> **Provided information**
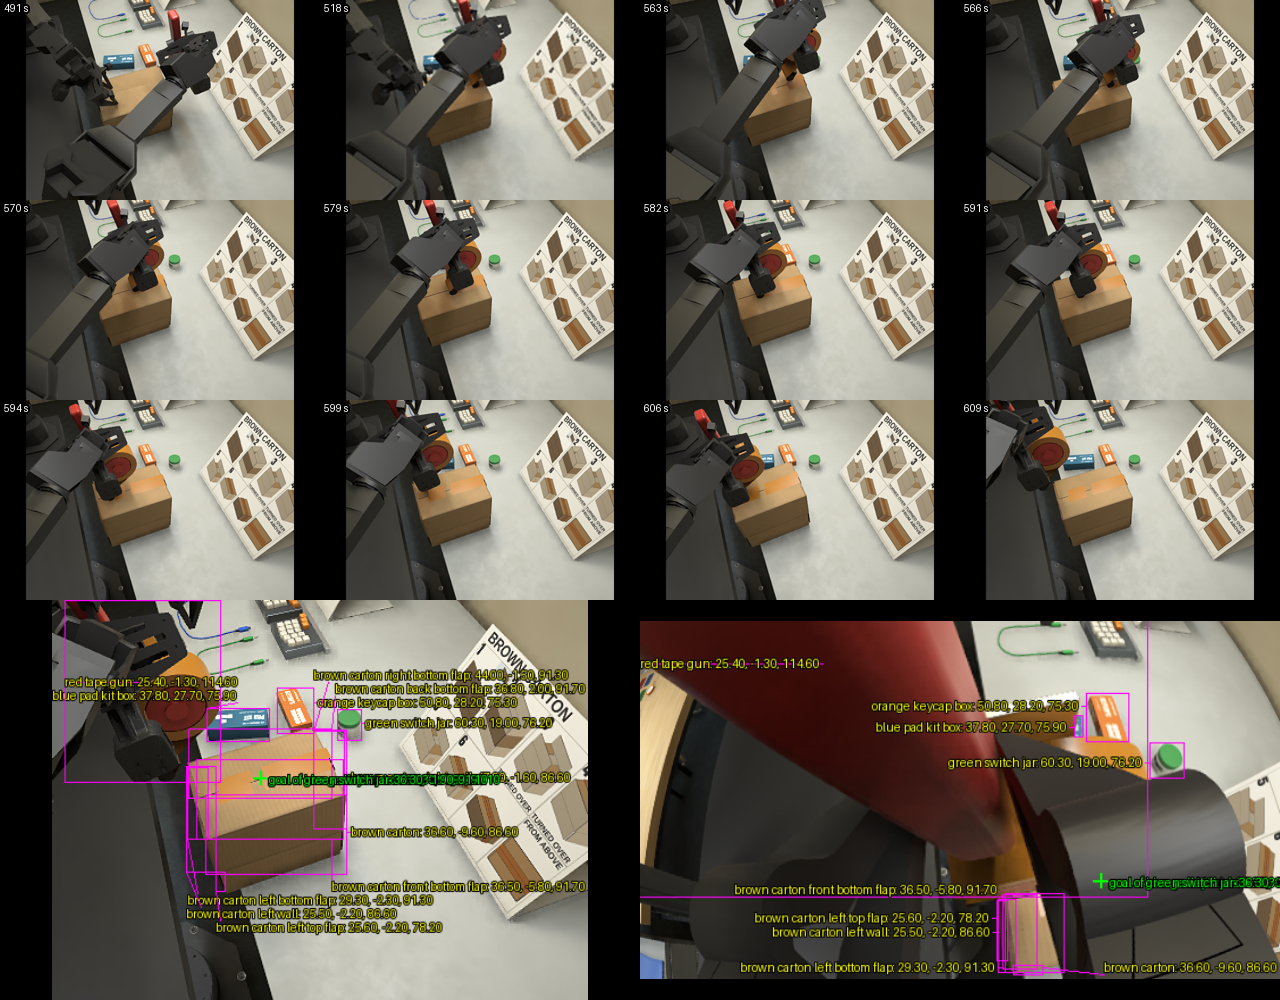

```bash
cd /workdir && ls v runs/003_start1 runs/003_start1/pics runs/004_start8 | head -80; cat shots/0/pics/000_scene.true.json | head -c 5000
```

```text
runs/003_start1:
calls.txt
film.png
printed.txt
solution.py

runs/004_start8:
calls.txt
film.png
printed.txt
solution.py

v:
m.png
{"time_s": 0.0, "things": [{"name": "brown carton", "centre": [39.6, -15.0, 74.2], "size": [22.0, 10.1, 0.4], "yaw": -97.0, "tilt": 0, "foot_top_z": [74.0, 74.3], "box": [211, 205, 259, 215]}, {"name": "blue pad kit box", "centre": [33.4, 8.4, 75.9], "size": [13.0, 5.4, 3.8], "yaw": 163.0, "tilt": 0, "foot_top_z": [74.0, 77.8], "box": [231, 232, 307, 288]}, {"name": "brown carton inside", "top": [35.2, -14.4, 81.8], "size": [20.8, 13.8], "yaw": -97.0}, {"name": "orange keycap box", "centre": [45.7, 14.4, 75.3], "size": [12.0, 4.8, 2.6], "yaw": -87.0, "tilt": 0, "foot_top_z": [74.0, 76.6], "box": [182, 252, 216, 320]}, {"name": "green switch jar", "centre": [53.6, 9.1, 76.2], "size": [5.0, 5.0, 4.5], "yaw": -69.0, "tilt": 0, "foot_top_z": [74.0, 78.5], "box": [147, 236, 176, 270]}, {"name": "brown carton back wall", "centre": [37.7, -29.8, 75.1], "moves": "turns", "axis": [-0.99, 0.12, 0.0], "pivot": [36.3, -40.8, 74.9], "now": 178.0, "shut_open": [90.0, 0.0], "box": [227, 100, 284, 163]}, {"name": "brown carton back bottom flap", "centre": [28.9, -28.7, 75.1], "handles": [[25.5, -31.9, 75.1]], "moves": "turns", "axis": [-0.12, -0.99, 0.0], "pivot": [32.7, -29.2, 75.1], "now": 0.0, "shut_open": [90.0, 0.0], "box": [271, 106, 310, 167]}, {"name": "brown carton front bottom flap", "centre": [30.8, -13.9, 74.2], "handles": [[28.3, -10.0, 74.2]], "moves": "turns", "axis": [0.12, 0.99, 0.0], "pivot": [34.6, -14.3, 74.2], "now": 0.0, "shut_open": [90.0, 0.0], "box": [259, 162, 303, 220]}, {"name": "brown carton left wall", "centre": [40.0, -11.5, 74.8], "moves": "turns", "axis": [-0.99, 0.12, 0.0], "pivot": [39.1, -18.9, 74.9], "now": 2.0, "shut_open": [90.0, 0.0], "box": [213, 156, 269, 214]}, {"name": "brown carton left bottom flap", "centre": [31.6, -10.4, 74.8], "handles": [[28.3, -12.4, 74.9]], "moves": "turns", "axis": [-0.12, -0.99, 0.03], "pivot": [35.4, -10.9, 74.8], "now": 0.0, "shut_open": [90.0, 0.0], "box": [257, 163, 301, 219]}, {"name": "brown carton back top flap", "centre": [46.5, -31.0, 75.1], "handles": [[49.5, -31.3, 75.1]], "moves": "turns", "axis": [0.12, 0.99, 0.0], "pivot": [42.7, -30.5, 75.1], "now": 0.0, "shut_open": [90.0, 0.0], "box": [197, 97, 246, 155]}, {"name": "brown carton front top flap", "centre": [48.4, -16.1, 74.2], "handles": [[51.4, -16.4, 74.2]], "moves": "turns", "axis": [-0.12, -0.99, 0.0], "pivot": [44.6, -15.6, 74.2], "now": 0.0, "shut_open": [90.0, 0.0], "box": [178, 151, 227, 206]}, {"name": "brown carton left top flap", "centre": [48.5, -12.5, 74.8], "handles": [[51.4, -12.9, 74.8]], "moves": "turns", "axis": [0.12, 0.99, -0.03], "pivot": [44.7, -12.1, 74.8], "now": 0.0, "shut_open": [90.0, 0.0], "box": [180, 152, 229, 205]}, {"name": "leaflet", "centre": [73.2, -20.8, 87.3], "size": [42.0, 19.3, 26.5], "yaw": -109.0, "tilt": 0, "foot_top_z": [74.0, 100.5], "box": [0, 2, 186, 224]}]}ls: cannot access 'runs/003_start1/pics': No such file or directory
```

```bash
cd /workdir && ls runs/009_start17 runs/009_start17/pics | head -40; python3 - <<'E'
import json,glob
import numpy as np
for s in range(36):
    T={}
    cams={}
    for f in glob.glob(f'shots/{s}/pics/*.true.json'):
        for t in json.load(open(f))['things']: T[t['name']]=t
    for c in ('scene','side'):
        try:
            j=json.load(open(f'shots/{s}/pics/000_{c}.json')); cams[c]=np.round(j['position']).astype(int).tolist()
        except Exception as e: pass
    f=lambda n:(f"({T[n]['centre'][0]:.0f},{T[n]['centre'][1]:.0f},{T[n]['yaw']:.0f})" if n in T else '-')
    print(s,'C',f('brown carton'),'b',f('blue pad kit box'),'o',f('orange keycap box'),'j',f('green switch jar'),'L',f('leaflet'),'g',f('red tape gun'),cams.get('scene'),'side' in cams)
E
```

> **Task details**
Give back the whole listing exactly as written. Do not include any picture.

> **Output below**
```bash
cd /workdir && ls v runs/003_start1 runs/003_start1/pics runs/004_start8 | head -80; cat shots/0/pics/000_scene.true.json | head -c 5000
```

```text
runs/003_start1:
calls.txt
film.png
printed.txt
solution.py

runs/004_start8:
calls.txt
film.png
printed.txt
solution.py

v:
m.png
{"time_s": 0.0, "things": [{"name": "brown carton", "centre": [39.6, -15.0, 74.2], "size": [22.0, 10.1, 0.4], "yaw": -97.0, "tilt": 0, "foot_top_z": [74.0, 74.3], "box": [211, 205, 259, 215]}, {"name": "blue pad kit box", "centre": [33.4, 8.4, 75.9], "size": [13.0, 5.4, 3.8], "yaw": 163.0, "tilt": 0, "foot_top_z": [74.0, 77.8], "box": [231, 232, 307, 288]}, {"name": "brown carton inside", "top": [35.2, -14.4, 81.8], "size": [20.8, 13.8], "yaw": -97.0}, {"name": "orange keycap box", "centre": [45.7, 14.4, 75.3], "size": [12.0, 4.8, 2.6], "yaw": -87.0, "tilt": 0, "foot_top_z": [74.0, 76.6], "box": [182, 252, 216, 320]}, {"name": "green switch jar", "centre": [53.6, 9.1, 76.2], "size": [5.0, 5.0, 4.5], "yaw": -69.0, "tilt": 0, "foot_top_z": [74.0, 78.5], "box": [147, 236, 176, 270]}, {"name": "brown carton back wall", "centre": [37.7, -29.8, 75.1], "moves": "turns", "axis": [-0.99, 0.12, 0.0], "pivot": [36.3, -40.8, 74.9], "now": 178.0, "shut_open": [90.0, 0.0], "box": [227, 100, 284, 163]}, {"name": "brown carton back bottom flap", "centre": [28.9, -28.7, 75.1], "handles": [[25.5, -31.9, 75.1]], "moves": "turns", "axis": [-0.12, -0.99, 0.0], "pivot": [32.7, -29.2, 75.1], "now": 0.0, "shut_open": [90.0, 0.0], "box": [271, 106, 310, 167]}, {"name": "brown carton front bottom flap", "centre": [30.8, -13.9, 74.2], "handles": [[28.3, -10.0, 74.2]], "moves": "turns", "axis": [0.12, 0.99, 0.0], "pivot": [34.6, -14.3, 74.2], "now": 0.0, "shut_open": [90.0, 0.0], "box": [259, 162, 303, 220]}, {"name": "brown carton left wall", "centre": [40.0, -11.5, 74.8], "moves": "turns", "axis": [-0.99, 0.12, 0.0], "pivot": [39.1, -18.9, 74.9], "now": 2.0, "shut_open": [90.0, 0.0], "box": [213, 156, 269, 214]}, {"name": "brown carton left bottom flap", "centre": [31.6, -10.4, 74.8], "handles": [[28.3, -12.4, 74.9]], "moves": "turns", "axis": [-0.12, -0.99, 0.03], "pivot": [35.4, -10.9, 74.8], "now": 0.0, "shut_open": [90.0, 0.0], "box": [257, 163, 301, 219]}, {"name": "brown carton back top flap", "centre": [46.5, -31.0, 75.1], "handles": [[49.5, -31.3, 75.1]], "moves": "turns", "axis": [0.12, 0.99, 0.0], "pivot": [42.7, -30.5, 75.1], "now": 0.0, "shut_open": [90.0, 0.0], "box": [197, 97, 246, 155]}, {"name": "brown carton front top flap", "centre": [48.4, -16.1, 74.2], "handles": [[51.4, -16.4, 74.2]], "moves": "turns", "axis": [-0.12, -0.99, 0.0], "pivot": [44.6, -15.6, 74.2], "now": 0.0, "shut_open": [90.0, 0.0], "box": [178, 151, 227, 206]}, {"name": "brown carton left top flap", "centre": [48.5, -12.5, 74.8], "handles": [[51.4, -12.9, 74.8]], "moves": "turns", "axis": [0.12, 0.99, -0.03], "pivot": [44.7, -12.1, 74.8], "now": 0.0, "shut_open": [90.0, 0.0], "box": [180, 152, 229, 205]}, {"name": "leaflet", "centre": [73.2, -20.8, 87.3], "size": [42.0, 19.3, 26.5], "yaw": -109.0, "tilt": 0, "foot_top_z": [74.0, 100.5], "box": [0, 2, 186, 224]}]}ls: cannot access 'runs/003_start1/pics': No such file or directory
```

```bash
cd /workdir && ls runs/009_start17 runs/009_start17/pics | head -40; python3 - <<'E'
import json,glob
import numpy as np
for s in range(36):
    T={}
    cams={}
    for f in glob.glob(f'shots/{s}/pics/*.true.json'):
        for t in json.load(open(f))['things']: T[t['name']]=t
    for c in ('scene','side'):
        try:
            j=json.load(open(f'shots/{s}/pics/000_{c}.json')); cams[c]=np.round(j['position']).astype(int).tolist()
        except Exception as e: pass
    f=lambda n:(f"({T[n]['centre'][0]:.0f},{T[n]['centre'][1]:.0f},{T[n]['yaw']:.0f})" if n in T else '-')
    print(s,'C',f('brown carton'),'b',f('blue pad kit box'),'o',f('orange keycap box'),'j',f('green switch jar'),'L',f('leaflet'),'g',f('red tape gun'),cams.get('scene'),'side' in cams)
E
```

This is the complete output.